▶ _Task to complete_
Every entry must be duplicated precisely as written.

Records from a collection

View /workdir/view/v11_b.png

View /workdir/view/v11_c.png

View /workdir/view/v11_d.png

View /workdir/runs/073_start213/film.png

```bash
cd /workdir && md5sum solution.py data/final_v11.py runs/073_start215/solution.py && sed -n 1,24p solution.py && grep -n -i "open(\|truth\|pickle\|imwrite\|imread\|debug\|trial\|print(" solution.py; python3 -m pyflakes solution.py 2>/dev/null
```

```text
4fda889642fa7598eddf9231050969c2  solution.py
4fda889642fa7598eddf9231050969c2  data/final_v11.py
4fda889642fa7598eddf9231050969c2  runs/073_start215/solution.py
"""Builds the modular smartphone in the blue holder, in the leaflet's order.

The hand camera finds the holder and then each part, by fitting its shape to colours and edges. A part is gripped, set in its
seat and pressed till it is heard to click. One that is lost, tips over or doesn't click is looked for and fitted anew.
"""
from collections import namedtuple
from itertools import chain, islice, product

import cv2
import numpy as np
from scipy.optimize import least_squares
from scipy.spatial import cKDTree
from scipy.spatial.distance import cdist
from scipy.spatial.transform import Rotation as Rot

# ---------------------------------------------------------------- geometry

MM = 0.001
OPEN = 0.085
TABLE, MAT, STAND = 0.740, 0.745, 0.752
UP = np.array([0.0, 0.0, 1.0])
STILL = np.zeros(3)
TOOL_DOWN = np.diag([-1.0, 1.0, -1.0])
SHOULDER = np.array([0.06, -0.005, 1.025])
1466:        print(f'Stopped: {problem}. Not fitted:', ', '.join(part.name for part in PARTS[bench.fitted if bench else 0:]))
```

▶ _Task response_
View /workdir/view/v11_b.png

View /workdir/view/v11_c.png

View /workdir/view/v11_d.png

View /workdir/runs/073_start213/film.png

```bash
cd /workdir && md5sum solution.py data/final_v11.py runs/073_start215/solution.py && sed -n 1,24p solution.py && grep -n -i "open(\|truth\|pickle\|imwrite\|imread\|debug\|trial\|print(" solution.py; python3 -m pyflakes solution.py 2>/dev/null
```

```text
4fda889642fa7598eddf9231050969c2  solution.py
4fda889642fa7598eddf9231050969c2  data/final_v11.py
4fda889642fa7598eddf9231050969c2  runs/073_start215/solution.py
"""Builds the modular smartphone in the blue holder, in the leaflet's order.

The hand camera finds the holder and then each part, by fitting its shape to colours and edges. A part is gripped, set in its
seat and pressed till it is heard to click. One that is lost, tips over or doesn't click is looked for and fitted anew.
"""
from collections import namedtuple
from itertools import chain, islice, product

import cv2
import numpy as np
from scipy.optimize import least_squares
from scipy.spatial import cKDTree
from scipy.spatial.distance import cdist
from scipy.spatial.transform import Rotation as Rot

# ---------------------------------------------------------------- geometry

MM = 0.001
OPEN = 0.085
TABLE, MAT, STAND = 0.740, 0.745, 0.752
UP = np.array([0.0, 0.0, 1.0])
STILL = np.zeros(3)
TOOL_DOWN = np.diag([-1.0, 1.0, -1.0])
SHOULDER = np.array([0.06, -0.005, 1.025])
1466:        print(f'Stopped: {problem}. Not fitted:', ', '.join(part.name for part in PARTS[bench.fitted if bench else 0:]))
```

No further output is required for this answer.